In terms of the Fresh/Bowie Muse discussion, this does raise the most interesting boring question in the world--i.e., how does the availability of documentation affect the reception of an artist's work, and (pt. 2) isn't availability a two-sided thing?

Naturally, guys who got to this music decades after the fact have the benefit of "calling" these huge evolutionary arcs that may or may not have been evident in real time, but (in a recursive sort of way) the nature of this analysis hinges on whatever documentation the listener has in his or her possession at a given time.

I wonder if something like Fast Last! gets "marginalized" because, naturally, we now have the conceptually related The Great Pretender more widely available and in better fidelity (though I'm not sure if one album is better than the other), not to mention easy access to the staggeringly important early Art Ensemble discs. My favorite Brass Fantasy disc is Twilight Dreams, which completely changed my perspective on how creative and exciting that project could be--but I wouldn't have even heard about it had I not found it in a cutout bin a few years back. Now you can buy it on Amazon for $10.

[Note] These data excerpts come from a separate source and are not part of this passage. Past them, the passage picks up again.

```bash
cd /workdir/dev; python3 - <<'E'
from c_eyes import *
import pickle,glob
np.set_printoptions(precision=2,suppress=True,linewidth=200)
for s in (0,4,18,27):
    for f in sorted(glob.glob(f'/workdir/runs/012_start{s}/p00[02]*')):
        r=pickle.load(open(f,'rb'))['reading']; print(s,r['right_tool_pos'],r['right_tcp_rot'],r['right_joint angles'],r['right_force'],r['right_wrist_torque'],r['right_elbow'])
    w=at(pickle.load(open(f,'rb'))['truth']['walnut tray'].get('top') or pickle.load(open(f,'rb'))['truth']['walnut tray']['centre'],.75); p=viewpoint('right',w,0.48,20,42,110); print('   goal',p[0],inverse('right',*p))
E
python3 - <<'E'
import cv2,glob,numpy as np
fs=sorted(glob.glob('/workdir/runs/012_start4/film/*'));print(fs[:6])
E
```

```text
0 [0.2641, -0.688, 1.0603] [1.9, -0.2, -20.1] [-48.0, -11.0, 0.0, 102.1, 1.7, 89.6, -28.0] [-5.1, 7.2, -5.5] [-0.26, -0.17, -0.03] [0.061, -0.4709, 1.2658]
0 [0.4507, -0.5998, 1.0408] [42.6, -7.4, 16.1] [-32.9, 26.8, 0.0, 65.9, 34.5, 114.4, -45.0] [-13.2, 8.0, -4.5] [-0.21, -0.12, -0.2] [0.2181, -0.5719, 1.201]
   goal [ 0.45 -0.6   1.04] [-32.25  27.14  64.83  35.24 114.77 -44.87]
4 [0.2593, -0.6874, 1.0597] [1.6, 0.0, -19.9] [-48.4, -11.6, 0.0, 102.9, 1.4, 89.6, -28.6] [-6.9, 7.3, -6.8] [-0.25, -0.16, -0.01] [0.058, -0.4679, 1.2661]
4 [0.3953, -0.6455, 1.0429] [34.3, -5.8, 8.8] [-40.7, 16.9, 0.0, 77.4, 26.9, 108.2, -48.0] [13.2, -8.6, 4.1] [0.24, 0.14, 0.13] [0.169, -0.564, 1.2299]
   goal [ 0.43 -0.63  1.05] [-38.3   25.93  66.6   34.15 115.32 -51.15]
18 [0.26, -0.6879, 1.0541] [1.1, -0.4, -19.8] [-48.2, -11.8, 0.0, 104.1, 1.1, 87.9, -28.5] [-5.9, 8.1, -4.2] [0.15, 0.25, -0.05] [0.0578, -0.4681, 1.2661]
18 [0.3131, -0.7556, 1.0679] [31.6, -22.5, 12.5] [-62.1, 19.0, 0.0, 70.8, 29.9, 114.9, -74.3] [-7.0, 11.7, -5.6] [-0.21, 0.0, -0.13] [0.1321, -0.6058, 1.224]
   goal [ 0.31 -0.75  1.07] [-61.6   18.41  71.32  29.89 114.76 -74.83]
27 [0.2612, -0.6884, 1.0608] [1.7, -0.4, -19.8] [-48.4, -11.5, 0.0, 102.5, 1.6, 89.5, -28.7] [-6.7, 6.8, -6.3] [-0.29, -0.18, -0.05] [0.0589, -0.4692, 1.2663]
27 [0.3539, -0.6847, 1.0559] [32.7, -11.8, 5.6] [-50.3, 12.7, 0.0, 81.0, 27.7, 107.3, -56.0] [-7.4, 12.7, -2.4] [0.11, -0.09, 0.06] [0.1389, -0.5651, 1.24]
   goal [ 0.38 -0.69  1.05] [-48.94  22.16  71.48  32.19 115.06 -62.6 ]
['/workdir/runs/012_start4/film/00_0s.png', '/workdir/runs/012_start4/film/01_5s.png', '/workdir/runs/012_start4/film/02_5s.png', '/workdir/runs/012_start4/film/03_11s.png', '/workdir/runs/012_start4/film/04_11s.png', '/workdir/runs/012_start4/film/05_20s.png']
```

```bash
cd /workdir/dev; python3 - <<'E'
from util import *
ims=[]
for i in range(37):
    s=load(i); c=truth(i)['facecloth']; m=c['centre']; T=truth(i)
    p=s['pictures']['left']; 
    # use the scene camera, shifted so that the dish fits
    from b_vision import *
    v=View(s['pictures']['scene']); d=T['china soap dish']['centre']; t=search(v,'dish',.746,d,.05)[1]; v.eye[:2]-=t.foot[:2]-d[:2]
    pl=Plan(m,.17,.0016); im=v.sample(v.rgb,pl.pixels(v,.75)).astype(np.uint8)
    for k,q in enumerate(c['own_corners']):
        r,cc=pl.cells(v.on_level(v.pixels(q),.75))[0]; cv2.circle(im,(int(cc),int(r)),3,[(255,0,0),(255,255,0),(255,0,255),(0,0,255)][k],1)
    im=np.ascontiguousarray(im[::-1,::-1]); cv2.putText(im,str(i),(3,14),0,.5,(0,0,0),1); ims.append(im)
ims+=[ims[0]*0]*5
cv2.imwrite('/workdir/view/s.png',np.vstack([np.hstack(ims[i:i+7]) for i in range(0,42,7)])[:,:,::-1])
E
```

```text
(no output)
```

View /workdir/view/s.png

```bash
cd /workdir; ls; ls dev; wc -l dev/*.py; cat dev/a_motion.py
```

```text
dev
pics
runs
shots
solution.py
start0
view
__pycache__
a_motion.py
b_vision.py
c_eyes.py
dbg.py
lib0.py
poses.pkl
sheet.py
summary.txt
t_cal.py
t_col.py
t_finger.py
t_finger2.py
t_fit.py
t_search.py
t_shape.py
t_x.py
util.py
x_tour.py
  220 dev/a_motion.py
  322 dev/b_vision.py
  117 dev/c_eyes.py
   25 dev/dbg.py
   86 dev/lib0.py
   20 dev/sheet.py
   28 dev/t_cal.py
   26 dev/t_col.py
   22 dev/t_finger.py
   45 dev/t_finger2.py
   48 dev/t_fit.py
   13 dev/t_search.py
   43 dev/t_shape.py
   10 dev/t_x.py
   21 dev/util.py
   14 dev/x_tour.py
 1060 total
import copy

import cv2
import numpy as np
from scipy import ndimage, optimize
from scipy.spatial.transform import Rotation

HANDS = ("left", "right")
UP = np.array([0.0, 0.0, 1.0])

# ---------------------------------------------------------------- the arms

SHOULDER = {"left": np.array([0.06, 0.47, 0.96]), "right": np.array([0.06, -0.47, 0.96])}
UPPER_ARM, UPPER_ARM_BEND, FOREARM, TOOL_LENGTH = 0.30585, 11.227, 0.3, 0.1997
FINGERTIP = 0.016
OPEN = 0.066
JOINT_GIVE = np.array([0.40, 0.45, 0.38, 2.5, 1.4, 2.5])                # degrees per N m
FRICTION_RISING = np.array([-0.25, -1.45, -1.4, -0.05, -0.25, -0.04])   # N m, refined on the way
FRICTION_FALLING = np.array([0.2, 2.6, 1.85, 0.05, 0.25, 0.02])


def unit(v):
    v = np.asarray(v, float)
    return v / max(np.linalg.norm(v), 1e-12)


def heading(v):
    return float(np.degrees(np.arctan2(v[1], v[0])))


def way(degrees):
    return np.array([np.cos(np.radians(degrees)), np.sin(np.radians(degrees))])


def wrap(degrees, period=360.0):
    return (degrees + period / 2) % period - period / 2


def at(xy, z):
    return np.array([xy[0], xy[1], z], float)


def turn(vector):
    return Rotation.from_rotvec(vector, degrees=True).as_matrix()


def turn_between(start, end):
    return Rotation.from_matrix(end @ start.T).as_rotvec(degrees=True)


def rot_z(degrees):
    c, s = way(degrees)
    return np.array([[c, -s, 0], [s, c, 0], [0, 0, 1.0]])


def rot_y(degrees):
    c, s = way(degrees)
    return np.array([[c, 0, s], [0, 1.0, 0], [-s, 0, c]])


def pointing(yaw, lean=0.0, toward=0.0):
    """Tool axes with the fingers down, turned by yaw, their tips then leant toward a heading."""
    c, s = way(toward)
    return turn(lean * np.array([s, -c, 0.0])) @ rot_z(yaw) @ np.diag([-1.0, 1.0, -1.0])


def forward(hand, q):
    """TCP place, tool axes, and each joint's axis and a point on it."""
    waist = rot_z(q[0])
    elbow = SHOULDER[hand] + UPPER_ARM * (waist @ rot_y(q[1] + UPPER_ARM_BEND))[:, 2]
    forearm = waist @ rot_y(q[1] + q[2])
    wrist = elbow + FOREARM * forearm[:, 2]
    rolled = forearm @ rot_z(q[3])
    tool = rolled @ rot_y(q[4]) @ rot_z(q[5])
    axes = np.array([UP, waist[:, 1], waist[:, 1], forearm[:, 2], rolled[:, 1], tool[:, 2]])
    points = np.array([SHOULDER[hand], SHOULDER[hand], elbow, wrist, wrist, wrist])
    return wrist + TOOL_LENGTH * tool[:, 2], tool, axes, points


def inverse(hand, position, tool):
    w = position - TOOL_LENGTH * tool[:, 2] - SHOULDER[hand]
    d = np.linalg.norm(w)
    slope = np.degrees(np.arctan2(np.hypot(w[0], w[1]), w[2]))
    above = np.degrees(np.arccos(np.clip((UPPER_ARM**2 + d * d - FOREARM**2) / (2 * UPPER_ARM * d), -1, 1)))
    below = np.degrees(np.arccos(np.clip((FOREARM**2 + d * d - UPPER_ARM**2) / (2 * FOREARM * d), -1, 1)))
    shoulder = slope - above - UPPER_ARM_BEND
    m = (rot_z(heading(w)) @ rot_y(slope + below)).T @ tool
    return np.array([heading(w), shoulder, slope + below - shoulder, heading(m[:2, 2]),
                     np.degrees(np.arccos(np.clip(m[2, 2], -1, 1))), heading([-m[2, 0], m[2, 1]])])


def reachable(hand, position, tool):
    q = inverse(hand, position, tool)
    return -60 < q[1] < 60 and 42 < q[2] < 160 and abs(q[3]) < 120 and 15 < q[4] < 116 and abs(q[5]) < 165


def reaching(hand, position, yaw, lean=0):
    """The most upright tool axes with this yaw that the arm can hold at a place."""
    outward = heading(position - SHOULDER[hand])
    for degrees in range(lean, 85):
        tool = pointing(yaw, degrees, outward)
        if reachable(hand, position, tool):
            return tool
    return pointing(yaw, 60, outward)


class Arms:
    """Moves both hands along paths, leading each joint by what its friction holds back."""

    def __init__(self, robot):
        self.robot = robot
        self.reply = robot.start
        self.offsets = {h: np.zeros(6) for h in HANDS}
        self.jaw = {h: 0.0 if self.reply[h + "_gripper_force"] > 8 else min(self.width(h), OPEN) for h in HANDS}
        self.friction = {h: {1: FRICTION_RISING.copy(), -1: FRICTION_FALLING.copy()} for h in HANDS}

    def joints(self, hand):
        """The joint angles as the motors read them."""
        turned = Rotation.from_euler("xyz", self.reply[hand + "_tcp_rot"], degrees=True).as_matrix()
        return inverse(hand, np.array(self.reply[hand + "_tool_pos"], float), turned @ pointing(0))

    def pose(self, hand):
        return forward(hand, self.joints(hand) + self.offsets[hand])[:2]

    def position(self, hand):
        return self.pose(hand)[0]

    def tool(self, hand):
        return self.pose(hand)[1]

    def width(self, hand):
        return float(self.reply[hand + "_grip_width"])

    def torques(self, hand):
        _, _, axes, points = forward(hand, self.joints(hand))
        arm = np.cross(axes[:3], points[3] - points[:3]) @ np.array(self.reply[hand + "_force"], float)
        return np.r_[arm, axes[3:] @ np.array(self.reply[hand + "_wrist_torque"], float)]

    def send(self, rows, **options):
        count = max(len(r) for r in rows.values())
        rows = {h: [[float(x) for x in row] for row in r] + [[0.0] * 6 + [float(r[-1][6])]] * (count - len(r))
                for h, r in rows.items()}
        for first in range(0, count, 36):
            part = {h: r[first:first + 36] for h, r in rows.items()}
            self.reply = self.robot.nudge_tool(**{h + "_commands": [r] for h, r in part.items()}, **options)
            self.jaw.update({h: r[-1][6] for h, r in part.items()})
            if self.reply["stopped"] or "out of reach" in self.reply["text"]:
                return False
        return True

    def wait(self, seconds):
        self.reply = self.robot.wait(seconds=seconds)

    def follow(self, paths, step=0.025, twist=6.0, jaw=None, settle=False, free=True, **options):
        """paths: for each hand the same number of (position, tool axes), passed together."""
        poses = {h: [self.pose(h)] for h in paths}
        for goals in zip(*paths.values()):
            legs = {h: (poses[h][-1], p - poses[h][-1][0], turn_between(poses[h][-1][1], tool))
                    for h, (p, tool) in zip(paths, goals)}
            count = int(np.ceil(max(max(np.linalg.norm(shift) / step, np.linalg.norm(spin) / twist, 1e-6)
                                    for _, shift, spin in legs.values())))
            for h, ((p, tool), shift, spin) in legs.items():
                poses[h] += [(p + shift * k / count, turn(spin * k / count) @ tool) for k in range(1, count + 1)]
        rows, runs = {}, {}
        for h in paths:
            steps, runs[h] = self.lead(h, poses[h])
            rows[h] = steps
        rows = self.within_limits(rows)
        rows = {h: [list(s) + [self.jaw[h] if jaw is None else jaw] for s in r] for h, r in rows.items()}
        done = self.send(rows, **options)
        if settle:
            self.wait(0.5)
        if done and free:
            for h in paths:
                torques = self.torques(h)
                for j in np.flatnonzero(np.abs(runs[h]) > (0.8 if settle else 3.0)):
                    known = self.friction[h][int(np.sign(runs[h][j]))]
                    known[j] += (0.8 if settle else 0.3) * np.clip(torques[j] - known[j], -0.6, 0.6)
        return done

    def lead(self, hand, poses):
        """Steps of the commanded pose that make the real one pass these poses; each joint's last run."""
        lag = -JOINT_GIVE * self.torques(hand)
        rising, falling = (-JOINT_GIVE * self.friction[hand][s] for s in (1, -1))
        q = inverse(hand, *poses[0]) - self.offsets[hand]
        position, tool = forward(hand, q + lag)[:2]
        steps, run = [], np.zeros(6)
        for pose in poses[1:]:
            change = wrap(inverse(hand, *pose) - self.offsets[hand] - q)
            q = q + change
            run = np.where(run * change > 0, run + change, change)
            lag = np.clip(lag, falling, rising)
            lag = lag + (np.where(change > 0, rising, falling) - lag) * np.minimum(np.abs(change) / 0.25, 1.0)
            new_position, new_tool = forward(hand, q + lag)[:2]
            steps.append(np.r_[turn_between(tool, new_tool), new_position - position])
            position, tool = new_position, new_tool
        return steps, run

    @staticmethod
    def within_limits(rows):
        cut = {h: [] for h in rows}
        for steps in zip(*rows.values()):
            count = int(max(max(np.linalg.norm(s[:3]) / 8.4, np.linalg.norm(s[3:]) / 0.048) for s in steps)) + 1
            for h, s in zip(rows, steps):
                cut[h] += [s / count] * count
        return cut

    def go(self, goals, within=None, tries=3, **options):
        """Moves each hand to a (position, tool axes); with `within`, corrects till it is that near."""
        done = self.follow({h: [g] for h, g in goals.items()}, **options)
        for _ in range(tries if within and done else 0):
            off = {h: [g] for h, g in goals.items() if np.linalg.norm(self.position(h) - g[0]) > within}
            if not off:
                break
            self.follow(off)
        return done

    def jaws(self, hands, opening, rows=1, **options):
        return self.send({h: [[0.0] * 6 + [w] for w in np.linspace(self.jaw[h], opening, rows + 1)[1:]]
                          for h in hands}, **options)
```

Fresh was the first Frank Lowe disc I got my hands on, but it was hard for me to "get to" that one first with Black Beings and Duo Exchange readily available back when I was getting into Lowe's music. That being said, was Fresh actually recorded for Freedom? And, if so, since Freedom had an actual distribution system in place, was Lowe thinking that Fresh would get to more people? I wonder if that might something to do with the wider conceptual breadth of that record, though I might just be spinning my wheels.

As a musician, it behooves me to lean on primary resources as a learning tool, but in a much nerdier/academic sense, secondary resource analysis is really interesting. This sort of salvaged the Ratliff Coltrane book for me, in that it's one thing to listen to late Trane with the comfort of time, but it's another thing to read the contemporaneous reactions to that music and be reminded that this was (and still is) a holy war for some people. Charles Moore telling Don Ellis that he "must die" captures a specific race/conceptual divide that I can only understand with cool, objective distance.


Also, Clifford--I take your recommendations 100% seriously, though I have the same reservation as most when it comes to something like Out Loud--I have a hard time rationalizing a purchase like that. It's the same reason I'll never get that NYAQ box, and the same reason why a lot of people didn't get the Ayler box (though I did, but I had more disposable income back then).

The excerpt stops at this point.